There is something almost melancholy in seeing a meek, sad-eyed, dyspepsic preacher suddenly grow fierce and bloodthirsty. It seems strange, but it is easily accounted for. The priest is simply the echo of the capitalist. if he declines the function he ceases to preach.

In every labor strike I have ever known the church and those who speak for it have lined up solidly with the corporations. This has been and must be the attitude of the church whose priests now direct its fiery fulmination against socialism at Buffalo.

Through all the centuries the church has been the handmaid of tyranny and oppression–there she stands today, red with impotent rage because socialism has stripped her of her mask and challenged her to do her worst. Can the church extinguish the socialist movement? Can a bat snuff out the sun? It is high time the working class were opening their eyes, time that they were discarding the sacred (?) symbols of superstition and proclaiming their royal right to represent themselves without the vulgar and impertinent intervention of priests who are but the emissaries of their oppressors and exploiters.

They are no longer children to be scared by nursery goblins. They are growing up to manhood and as they climb the heights the dawn of socialism lights their way–its holy fires glow in their eyes and they can see as never before the glorious goal of freedom. They are now beginning to understand the reason why their enemies are deified and their friends are damned. They see the church as the fort and buttress of the ruling robbers of society.

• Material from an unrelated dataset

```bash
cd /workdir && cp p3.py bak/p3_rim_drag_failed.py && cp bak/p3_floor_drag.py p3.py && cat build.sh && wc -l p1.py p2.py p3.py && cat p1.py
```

They hear the preachers in one voice denounce George Herron–a man so pure of heart and lofty of conception and conviction that he walks barefooted through the fire rather than disobey the command of conscience. And yet the Christian clergy at the behest of their capitalist masters poured out a tirade of foul calumny that would have blushed the devil–and this for no other reason than he was a socialist, a true friend of the working class.

The Buffalo preachers may spare their subsidized wrath. The socialist movement scorns their puny protest and defies their tottering power. The dark and dead ages of the past belong to the church–their living future belongs to socialism.

The Social Democratic Herald began as the Social Democrat. The Social Democrat was the paper of Eugene Debs’ pioneering industrial union, the American Railway Union. Begun in 1894 as the Railway Times, in July of 1897 it was renamed The Social Democrat and served as the paper of the Chicago based Social Democratic Party. First published in Terre Haute and then Chicago, the paper was produced weekly. After a split with Utopians who retained the paper, Debs’ published The Social Democratic Herald. When they joined with the Springfield, Massachusetts based Social Democratic Party in 1901, the Socialist Party was born. Victor Berger took over the paper in 1901 and moved it Milwaukee where it ran until 1913.